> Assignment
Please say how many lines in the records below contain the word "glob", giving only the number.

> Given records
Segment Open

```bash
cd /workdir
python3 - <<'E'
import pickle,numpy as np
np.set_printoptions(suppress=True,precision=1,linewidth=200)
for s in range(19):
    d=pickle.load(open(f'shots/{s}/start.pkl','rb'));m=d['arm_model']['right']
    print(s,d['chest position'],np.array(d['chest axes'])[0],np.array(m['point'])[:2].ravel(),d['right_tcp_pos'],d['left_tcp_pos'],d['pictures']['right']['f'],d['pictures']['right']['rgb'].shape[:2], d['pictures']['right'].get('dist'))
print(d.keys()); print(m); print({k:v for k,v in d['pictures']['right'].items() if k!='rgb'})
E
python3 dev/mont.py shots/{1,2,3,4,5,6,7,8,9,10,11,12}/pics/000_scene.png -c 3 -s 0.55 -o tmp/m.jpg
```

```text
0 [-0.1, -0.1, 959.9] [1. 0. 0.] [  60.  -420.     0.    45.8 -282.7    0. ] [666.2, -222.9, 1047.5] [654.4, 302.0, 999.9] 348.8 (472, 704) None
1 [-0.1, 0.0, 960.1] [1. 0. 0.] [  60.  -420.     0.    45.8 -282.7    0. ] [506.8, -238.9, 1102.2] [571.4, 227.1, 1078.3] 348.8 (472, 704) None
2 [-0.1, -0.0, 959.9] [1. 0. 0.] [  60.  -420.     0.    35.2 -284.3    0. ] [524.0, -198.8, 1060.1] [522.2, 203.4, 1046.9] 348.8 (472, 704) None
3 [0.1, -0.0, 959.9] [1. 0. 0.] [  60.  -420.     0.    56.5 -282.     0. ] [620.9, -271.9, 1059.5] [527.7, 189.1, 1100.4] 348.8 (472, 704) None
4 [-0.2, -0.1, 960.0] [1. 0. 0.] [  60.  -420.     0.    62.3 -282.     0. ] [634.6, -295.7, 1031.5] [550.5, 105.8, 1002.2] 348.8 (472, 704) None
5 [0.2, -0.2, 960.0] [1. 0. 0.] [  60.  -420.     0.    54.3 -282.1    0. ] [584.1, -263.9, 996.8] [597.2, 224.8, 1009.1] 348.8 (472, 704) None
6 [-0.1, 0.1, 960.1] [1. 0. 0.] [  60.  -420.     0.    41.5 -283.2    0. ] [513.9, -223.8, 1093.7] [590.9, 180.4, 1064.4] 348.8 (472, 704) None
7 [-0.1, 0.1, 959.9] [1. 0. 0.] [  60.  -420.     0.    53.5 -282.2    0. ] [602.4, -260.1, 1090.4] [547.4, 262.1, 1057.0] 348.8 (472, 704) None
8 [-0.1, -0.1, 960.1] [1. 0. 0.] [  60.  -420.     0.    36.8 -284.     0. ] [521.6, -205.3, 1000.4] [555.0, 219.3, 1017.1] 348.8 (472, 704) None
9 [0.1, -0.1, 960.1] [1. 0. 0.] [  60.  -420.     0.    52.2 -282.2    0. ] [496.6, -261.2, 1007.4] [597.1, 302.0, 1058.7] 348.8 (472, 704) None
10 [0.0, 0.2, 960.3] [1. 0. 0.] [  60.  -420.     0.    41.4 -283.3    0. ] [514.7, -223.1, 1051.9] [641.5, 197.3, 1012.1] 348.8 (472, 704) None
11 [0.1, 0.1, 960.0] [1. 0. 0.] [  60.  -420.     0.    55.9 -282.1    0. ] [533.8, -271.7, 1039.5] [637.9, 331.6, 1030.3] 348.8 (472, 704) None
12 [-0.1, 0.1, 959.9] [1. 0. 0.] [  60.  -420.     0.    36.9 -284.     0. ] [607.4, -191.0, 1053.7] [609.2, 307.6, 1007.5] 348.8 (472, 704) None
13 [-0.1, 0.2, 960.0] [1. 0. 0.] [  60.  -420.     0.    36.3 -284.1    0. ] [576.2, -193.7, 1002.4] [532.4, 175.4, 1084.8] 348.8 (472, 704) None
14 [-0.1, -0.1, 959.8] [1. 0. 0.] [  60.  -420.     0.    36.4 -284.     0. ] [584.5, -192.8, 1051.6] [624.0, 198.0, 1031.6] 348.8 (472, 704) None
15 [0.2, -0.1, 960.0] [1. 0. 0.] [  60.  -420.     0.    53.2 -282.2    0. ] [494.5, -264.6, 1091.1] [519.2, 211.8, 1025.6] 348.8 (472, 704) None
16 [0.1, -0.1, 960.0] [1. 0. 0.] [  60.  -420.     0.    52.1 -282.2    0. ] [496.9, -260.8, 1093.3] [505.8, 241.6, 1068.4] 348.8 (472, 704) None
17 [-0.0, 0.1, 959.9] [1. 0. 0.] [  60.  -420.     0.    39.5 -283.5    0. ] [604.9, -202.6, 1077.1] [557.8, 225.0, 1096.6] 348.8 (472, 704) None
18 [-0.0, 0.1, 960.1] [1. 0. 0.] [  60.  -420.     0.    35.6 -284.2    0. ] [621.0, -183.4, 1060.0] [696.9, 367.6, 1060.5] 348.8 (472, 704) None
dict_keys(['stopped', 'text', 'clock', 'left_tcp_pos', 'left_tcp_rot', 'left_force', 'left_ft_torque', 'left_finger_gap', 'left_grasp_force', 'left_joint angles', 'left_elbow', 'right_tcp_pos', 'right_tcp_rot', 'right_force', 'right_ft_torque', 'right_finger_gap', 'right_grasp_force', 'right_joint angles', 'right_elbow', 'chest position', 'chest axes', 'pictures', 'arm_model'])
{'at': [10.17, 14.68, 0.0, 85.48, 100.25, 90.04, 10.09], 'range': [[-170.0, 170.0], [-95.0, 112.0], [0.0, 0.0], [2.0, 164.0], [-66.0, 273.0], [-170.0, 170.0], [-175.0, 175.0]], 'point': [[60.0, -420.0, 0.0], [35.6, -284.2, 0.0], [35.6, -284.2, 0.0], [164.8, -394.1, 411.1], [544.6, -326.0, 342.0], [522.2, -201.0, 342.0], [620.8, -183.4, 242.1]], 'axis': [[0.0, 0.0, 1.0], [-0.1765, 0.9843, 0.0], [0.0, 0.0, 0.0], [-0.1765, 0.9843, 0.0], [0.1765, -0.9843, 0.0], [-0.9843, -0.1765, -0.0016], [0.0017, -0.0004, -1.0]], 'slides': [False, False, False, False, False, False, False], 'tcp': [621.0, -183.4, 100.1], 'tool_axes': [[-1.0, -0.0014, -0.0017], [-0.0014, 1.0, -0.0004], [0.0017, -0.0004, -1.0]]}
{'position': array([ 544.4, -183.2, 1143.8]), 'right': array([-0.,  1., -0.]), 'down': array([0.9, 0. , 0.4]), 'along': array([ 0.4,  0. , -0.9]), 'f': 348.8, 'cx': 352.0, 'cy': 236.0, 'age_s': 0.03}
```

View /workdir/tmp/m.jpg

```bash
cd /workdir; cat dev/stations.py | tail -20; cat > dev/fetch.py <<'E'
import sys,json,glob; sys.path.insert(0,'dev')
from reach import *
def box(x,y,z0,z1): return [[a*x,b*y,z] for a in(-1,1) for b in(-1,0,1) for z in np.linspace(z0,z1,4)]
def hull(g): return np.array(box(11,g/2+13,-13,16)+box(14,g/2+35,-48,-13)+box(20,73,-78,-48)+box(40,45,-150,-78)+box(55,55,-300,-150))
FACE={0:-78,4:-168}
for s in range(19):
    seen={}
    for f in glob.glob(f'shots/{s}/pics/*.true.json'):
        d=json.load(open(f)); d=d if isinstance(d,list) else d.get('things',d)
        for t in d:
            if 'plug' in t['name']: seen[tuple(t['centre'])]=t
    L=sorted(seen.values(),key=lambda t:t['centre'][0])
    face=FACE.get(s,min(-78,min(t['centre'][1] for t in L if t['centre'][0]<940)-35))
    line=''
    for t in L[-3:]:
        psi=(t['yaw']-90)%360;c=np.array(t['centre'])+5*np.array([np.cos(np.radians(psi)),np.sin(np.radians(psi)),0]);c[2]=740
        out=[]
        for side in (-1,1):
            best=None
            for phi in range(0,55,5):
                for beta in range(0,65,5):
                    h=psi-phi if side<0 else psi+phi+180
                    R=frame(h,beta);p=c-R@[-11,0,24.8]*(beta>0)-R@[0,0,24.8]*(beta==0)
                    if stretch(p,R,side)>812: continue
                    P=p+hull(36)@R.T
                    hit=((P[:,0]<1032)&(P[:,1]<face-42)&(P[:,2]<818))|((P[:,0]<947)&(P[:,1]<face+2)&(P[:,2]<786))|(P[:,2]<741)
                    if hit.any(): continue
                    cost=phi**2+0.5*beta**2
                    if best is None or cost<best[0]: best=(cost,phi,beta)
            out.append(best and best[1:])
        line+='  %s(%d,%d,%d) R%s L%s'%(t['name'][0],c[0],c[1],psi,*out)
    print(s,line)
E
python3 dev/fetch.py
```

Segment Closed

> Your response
2